The finance ministry yesterday further relaxed the guidelines for external commercial borrowings (ECB) by keeping long-term loans outside the annual ceiling of $8.5 billion and permitting flexibility in spreads and entitlements for the infrastructure sector, particularly telecom projects.

Loans with a minimum maturity of 10 years and above will not be bound by the parameters governing borrowings which fall within the annual ECB cap. By implication, a larger amount of funds will be made available to non-infrastructure projects within the annual ceiling.

A host of companies led by the nine public sector navratnas and the Tata group will lead the initial ECB rush. The latter is seeking to borrow over $500 million for a period of 20 years.

The ministry has introduced a caveat that borrowings under this segment will be reviewed periodically. Nevertheless, the move is being described as a move to test the waters prior to the withdrawal of the annual ceiling. An official release states that the move has been taken on the basis of the Tarapore committees recommendations on capital account convertibility.

The modified guidelines also permit companies to raise bonds and floating rate notes in tranches of different maturities as long as the average maturity of different tranches taken together satisfies the maturity criteria laid down. In such cases, the longer term borrowings would necessarily precede that of the shorter term, the release adds. Further, firms involved in telecom projects will now be allowed to raise funds upto 50 per cent of the project cost. Licence fees too have been included in the definition of project cost. This has been done keeping in mind that several of the joint venture partners, like AT&T, would be in a position to raise these funds at low rates by using their international brand equity.
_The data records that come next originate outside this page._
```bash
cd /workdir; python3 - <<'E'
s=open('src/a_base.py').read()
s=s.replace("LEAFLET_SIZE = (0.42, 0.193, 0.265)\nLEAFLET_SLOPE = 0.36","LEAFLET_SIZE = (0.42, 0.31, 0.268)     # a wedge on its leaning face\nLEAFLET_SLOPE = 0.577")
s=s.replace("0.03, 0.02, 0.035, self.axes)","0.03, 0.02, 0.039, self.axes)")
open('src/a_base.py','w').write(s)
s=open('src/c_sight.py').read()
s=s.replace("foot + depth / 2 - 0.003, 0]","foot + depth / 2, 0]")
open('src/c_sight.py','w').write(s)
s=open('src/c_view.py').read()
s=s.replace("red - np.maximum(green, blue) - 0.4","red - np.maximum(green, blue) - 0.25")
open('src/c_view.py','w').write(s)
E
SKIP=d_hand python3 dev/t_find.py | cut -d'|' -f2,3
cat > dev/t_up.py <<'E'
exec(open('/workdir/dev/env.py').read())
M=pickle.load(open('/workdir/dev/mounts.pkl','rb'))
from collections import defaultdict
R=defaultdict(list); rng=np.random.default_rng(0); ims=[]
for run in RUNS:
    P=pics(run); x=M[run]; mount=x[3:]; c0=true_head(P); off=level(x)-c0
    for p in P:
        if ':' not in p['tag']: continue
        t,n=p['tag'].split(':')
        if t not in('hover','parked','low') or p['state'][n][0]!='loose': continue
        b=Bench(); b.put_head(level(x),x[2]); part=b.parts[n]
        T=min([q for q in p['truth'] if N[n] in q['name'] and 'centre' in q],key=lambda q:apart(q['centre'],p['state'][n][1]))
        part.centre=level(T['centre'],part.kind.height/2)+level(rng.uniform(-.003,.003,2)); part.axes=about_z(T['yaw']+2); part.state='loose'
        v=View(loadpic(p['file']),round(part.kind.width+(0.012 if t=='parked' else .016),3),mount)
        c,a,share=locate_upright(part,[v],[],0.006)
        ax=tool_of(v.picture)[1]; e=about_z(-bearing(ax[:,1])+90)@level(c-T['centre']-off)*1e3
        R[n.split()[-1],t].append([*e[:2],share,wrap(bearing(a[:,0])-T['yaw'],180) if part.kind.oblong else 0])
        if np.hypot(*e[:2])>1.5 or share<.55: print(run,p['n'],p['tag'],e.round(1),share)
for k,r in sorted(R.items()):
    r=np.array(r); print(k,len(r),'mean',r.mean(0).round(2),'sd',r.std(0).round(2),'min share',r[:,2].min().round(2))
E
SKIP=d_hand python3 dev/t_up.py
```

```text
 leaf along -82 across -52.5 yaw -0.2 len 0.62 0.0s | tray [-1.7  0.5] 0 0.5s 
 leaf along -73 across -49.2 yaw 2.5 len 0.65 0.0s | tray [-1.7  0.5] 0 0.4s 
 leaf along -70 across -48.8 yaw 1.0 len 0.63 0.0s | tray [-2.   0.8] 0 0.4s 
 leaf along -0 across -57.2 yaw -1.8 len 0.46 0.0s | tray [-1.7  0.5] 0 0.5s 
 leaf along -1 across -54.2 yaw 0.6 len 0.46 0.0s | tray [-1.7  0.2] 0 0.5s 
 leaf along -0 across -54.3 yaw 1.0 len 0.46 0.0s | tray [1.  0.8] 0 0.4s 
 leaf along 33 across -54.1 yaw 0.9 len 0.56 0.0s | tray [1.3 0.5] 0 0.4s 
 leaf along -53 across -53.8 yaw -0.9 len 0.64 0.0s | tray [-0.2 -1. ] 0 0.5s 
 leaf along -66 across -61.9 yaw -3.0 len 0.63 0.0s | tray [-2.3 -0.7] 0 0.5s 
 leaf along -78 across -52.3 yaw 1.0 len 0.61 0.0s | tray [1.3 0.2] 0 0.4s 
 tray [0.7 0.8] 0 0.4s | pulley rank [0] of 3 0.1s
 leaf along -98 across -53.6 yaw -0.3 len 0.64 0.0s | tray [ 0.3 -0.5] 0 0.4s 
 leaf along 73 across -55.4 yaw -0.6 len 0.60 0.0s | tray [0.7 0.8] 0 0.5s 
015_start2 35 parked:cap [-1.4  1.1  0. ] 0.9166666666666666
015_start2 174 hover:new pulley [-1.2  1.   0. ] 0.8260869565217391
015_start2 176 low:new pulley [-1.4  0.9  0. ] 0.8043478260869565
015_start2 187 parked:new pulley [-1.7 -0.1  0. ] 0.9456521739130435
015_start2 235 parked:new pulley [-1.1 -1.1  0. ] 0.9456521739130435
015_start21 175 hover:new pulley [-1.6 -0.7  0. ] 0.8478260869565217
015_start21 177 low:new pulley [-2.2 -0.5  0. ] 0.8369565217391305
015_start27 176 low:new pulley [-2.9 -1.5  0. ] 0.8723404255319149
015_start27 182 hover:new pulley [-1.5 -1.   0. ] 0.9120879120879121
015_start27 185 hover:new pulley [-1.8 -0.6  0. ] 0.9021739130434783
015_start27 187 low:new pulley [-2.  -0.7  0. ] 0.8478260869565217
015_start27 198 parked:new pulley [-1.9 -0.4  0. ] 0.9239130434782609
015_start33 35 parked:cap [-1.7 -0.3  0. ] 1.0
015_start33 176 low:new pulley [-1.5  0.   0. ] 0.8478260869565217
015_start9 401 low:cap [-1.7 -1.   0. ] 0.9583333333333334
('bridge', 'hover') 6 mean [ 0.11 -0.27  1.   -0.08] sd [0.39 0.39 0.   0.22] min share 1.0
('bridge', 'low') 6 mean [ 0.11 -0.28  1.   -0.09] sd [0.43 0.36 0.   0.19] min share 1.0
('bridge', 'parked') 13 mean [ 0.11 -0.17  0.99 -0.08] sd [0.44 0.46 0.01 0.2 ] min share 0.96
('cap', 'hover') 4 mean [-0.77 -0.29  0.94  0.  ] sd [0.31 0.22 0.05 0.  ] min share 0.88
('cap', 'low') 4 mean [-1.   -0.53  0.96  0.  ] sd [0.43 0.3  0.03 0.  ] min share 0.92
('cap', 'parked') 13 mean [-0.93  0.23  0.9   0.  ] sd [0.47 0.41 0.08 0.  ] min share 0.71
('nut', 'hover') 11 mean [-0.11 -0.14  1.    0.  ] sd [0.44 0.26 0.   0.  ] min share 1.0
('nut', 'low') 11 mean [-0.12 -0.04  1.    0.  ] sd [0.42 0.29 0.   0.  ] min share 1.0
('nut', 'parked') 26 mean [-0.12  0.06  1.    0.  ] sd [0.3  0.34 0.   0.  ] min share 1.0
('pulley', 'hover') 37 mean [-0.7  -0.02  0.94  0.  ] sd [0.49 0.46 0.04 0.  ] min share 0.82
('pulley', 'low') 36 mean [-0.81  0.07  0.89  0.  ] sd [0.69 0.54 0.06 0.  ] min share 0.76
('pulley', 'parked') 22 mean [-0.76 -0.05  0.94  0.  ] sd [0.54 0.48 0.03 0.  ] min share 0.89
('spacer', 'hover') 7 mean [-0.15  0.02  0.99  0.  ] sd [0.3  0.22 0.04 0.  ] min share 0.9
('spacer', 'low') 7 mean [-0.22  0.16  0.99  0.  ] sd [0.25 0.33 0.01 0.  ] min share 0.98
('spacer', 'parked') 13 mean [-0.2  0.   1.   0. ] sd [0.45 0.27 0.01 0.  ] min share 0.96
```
Normally, all infrastructure and greenfield projects are permitted to avail ECB to an extent of 35 per cent of the total project cost. The official release states that greater flexibility in entitlements which was earlier allowed to power projects will now be extended to other infrastructure projects on merit. The ministry has also relaxed the interest rate cap on project financing. At present, the guidelines require that interest rates on ECBs should not exceed the Libor plus 350 basis points.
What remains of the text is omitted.